410px Mississippi Gubernatorial Candidate Robert Foster 7bd3f

Why Some Male Politicians Won’t Be Alone With Women — And Why That’s F*cked Up

by Gracie Western

According to two out of the three Republicans running for Mississippi governor, women are, first and foremost, sexual objects. So, naturally, they refuse to be in a room alone with them.

State Representative Robert Foster denied access to reporter Larrison Campbell on a campaign trip, unless she agreed to be accompanied by a male colleague, out of a purported respect for his wife. A second candidate, former state Supreme Court Chief Justice Bill Waller Jr., went on the record to confirm that he follows the “Billy Graham Rule,” named after the Christian Evangelical leader who resolved to avoid any interactions alone with women who were not his wife. Vice President Mike Pence has also famously upheld the rule, refusing to dine alone with women other than Karen Pence.

The phenomenon of male politicians who only see women as the potential for an affair scandal or a #MeToo allegation highlights the professional and personal sexism by which these “gentlemen” lead their lives. The practice of avoiding women at all costs is detrimental to many of female staffers’ careers, and may even qualify as gender discrimination in the workplace. Where male employees and colleagues are afforded sensitive, closed-door meetings, and invitations to attend late-night, exclusive events, female staffers in certain congressional offices are denied such opportunities out of concern for optics. This practice limits the possibility for women’s advancement in the workplace, forcing many women to seek out new jobs rather than watch their male colleagues get favored treatment and promotions. 

So what are these politicians’ reasonings for invoking the age-old misogynist tradition of “separate spheres?” While excuses vary, they all contain the familiar sting of male righteousness and entitlement, with the wholehearted belief that they are actually doing the good, and right thing. Foster, the first Mississippi candidate to publicly ascribe to the Billy Graham rule, claimed he was doing so out of respect for his wife, in the same vein as Mike Pence. When probed further on his motivation, Foster vocalized that the recent rise of the #MeToo movement was a consideration, hoping to avoid women coming “back at me five, ten, fifteen years later and accuse me of assaulting them, [when] I have no witness there to protect me from that accusation,” according to a CNN interview. Waller Jr., the second candidate to abide by the Billy Graham rule, said that he does so because it is just “common sense.”

The utter ridiculousness and lack of self-awareness in these excuses reveal that this exclusion of women in their personal and professional lives is entirely self-serving and nothing else.
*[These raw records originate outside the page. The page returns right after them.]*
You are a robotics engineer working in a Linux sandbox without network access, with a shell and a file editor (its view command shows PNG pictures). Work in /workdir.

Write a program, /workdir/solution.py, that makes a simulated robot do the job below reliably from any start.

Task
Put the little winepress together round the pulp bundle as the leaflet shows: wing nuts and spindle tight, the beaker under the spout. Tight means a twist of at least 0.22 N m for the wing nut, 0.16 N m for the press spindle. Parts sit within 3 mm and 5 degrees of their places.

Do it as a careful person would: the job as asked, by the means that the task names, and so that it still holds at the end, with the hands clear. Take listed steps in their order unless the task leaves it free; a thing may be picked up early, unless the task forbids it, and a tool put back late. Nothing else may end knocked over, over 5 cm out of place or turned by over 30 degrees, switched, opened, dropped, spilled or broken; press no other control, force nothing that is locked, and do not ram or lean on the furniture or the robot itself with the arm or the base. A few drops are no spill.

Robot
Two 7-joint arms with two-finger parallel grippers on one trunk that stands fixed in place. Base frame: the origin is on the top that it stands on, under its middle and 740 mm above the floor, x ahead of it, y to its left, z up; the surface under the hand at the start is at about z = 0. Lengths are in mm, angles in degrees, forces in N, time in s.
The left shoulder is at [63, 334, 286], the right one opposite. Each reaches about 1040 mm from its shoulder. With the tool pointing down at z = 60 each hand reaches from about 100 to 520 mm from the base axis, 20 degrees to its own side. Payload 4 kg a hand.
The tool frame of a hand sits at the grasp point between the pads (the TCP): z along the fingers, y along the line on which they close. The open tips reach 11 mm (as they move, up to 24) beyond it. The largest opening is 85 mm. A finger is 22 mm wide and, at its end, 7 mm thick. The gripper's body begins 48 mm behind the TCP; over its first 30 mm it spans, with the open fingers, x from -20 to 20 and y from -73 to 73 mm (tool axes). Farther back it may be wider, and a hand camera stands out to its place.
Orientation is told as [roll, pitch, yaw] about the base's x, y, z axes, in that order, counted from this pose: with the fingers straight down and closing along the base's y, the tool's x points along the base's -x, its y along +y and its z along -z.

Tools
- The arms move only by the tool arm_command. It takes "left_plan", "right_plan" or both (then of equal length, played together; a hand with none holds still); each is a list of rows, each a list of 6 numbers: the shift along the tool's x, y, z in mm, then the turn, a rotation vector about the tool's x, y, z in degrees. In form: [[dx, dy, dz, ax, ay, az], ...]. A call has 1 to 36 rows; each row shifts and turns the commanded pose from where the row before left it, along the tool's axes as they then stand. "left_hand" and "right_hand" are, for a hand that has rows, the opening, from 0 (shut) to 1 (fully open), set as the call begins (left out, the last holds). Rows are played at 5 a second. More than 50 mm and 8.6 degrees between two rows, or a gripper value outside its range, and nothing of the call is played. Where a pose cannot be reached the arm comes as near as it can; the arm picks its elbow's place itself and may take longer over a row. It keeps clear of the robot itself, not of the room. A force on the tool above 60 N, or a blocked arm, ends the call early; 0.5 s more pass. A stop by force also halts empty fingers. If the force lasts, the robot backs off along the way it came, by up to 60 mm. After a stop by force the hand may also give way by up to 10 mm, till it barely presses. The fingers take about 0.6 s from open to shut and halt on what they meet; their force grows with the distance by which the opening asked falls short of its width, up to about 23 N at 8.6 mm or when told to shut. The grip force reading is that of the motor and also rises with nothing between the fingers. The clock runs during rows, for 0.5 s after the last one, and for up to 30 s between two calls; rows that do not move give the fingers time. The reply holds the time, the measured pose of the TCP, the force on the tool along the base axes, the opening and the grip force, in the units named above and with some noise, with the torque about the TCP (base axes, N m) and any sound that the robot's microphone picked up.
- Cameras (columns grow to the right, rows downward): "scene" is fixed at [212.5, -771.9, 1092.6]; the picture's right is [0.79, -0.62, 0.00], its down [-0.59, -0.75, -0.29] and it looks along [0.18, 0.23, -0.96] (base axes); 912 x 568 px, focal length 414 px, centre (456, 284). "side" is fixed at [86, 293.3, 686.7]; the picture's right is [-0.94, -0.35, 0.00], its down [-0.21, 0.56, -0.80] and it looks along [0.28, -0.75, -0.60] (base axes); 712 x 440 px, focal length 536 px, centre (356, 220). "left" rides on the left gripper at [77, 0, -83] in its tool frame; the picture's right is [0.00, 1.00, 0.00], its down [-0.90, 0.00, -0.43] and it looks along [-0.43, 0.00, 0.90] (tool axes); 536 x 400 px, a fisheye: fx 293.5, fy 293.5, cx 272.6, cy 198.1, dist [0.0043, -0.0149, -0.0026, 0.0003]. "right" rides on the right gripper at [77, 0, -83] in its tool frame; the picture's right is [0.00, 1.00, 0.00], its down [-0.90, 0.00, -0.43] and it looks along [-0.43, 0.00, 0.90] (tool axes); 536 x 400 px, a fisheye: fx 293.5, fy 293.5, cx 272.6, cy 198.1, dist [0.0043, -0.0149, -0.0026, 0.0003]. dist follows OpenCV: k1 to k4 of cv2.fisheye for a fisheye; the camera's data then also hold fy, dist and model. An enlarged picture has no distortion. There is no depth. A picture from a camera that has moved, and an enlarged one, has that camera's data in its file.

Not only are Foster’s attempts at chivalry and matrimonial respect just thinly veiled misogyny, but what kind of healthy marriage has so little trust and communication that one’s partner cannot be in the same room alone with a person of the opposite sex? In a radio interview with SuperTalk Mississippi, Foster even made it seem like women just wouldn’t be able to control themselves around him, saying, “my campaign director is in and out and gone sometimes…it’s just going to be a lot of opportunities for an awkward situation…we just wanted to keep things professional.” It is profoundly sexist and shockingly egotistic to assume, firstly, that women are not professionally capable of not trying to have sex with any man they’re working with, and secondly, that these women actually want to have sex with you. (Sorry, Foster, but you’re not hot shit.) 

What really gets me is the extreme anxiety in having “a #MeToo moment”—with many men believing that the solution is to avoid women altogether. The lines are not that blurry, and a grown adult (or anyone, really) should be able to be alone in a room with a woman without fear of “accidentally” sexually harassing or assaulting her. Just don’t sexually assault or harass her. It’s that simple—
most of us have been doing it our whole lives! And though Foster says he wants to avoid any “he said, she said” moments, what he means is that he believes the only way to prevent a sexual assault allegation is to avoid women altogether. This shows a fundamental mistrust of women, where any and every woman represents the threat of a false allegation. Not only does this rhetoric deeply misunderstand the miniscule rates of false accusations, but positions women as the lying enemy. How can a man like this adequately represent the women of Mississippi if he cannot believe and trust them? 

All in all, the refusal to include women in their lives reveals that these politicians solely value the opposite sex for their sexual consumption, and nothing else. Further, by avoiding them altogether, these men are putting the burden of their own discomfort entirely on the women. Instead of not raping women, they exclude them from meetings and press trips. Instead of simply not cheating on one’s wife, they block women from promotions and top office positions.

Get it together, guys. Because this is more than truly embarrassing — it’s sexist.